Трое братьев работали без устали — во дворе, на гумне, в поле, много ели и спали крепко, как малые дети. Сначала Наталья их путала — до того они были схожи между собой. Потом стала отличать старшего, остроскулого, с густой копной волос и со светлым, бездумным взглядом исподлобья. Он улыбался, как отец, криво и как бы неуверенно.
Начались темные осенние ночи. Керосину не было, поэтому вся семья, повечеряв в сумерках, заваливалась спать.
В первые дни и недели Наталье часто думалось о Франце. До нее долетел неясный слух об австрияке Франце, который будто бы ушел с Красной Армией к Оренбургу. Однако по приметам это был какой-то другой Франц. «У них Франц, верно, как у нас Иван», решила опечаленная Наталья.

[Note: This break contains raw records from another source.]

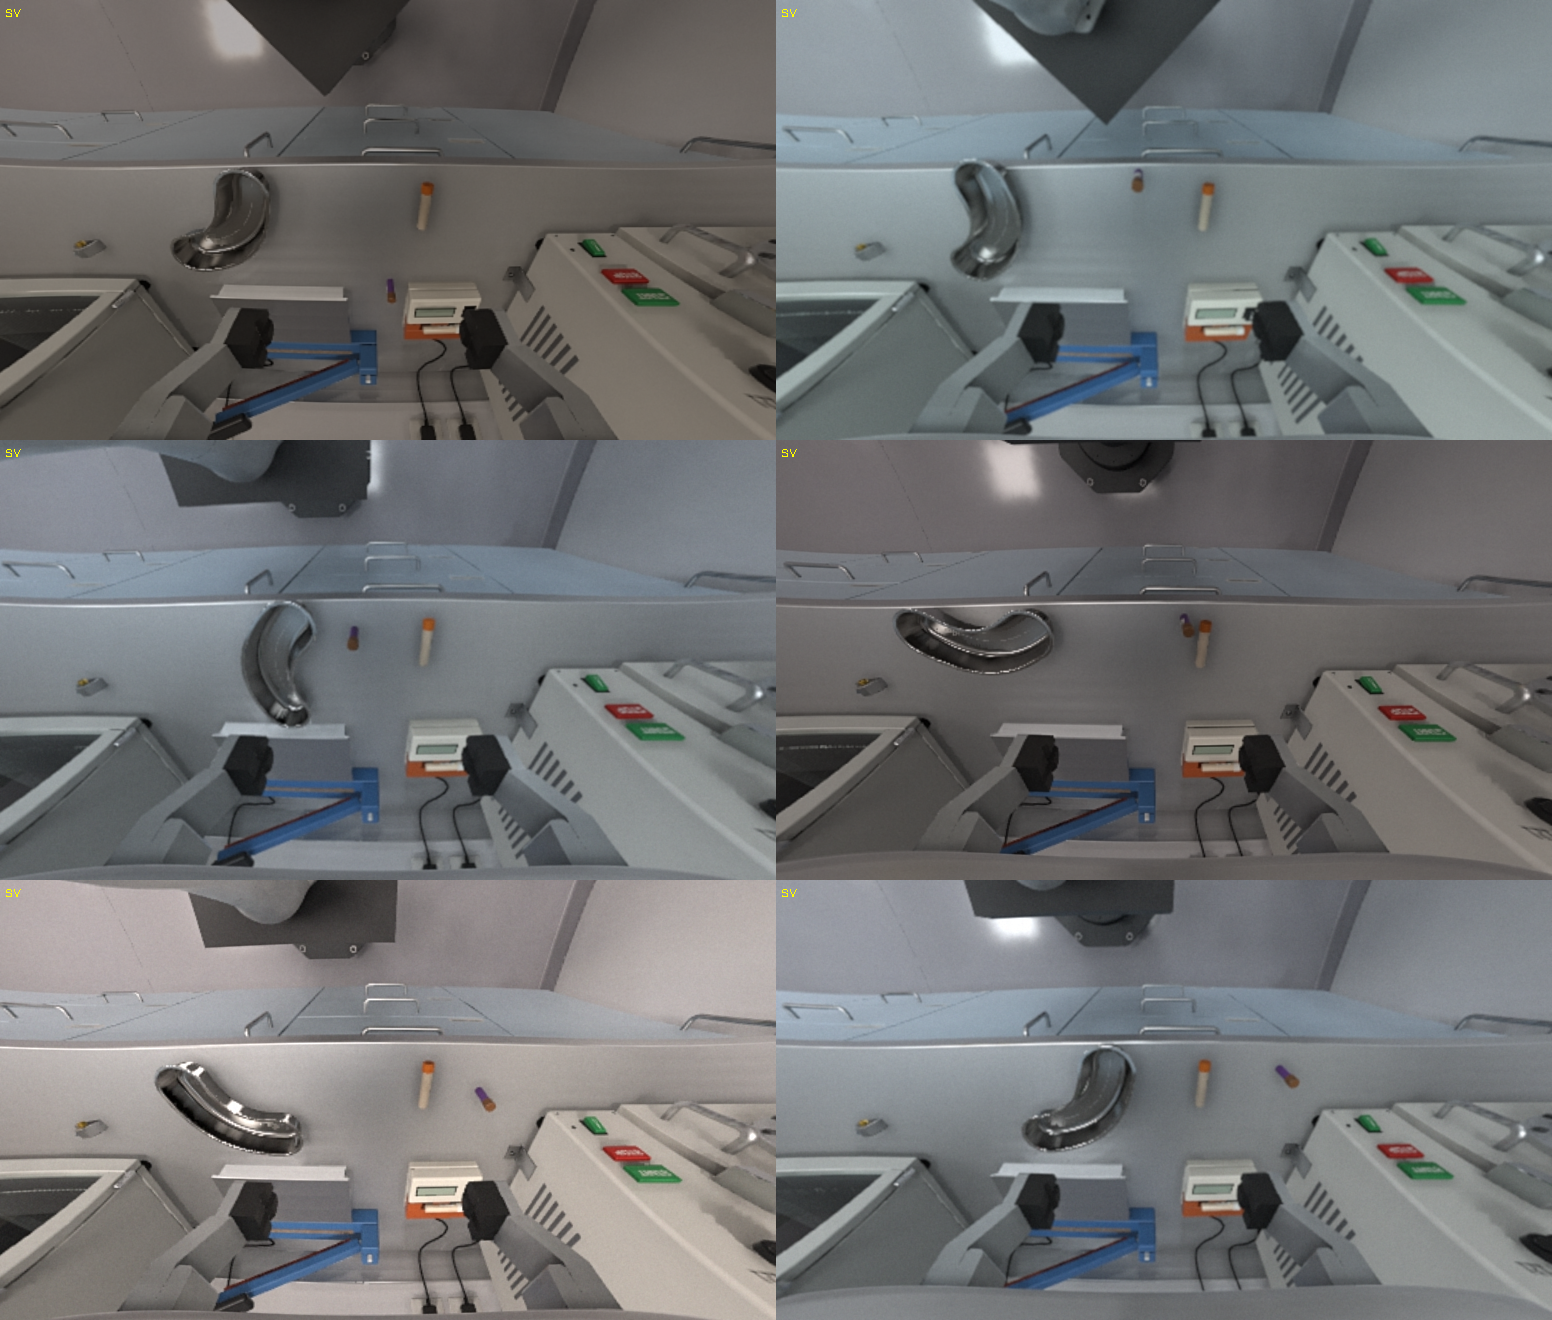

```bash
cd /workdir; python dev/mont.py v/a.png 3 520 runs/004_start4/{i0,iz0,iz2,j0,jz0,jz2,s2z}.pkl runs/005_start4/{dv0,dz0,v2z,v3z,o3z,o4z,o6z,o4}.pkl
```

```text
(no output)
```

Сначала Франц вставал перед нею до боли явственно, в своей дымчато-голубой куртке, с холодноватыми серыми глазами и крошечными усиками над верхней губой. Наталья вздрагивала, стискивая зубы. Но скоро усталость стала валить ее с ног. Работать приходилось наравне со стариком и парнями. За ужином, преодолевая дремоту, она со страхом смотрела на тяжелые кулаки парней и на железные их челюсти. Они жевали размеренно, могуче и, казалось, с легкостью могли бы раздробить булыжник. Ночью Наталья проваливалась в беспамятный сон, а на рассвете снова подымалась, со стоном разгибая онемевшую спину.
Постепенно лицо Франца стало стираться в памяти. Воспоминания больше не пронзали ее горячей дрожью: ведь она, в сущности, так недолго знала Франца!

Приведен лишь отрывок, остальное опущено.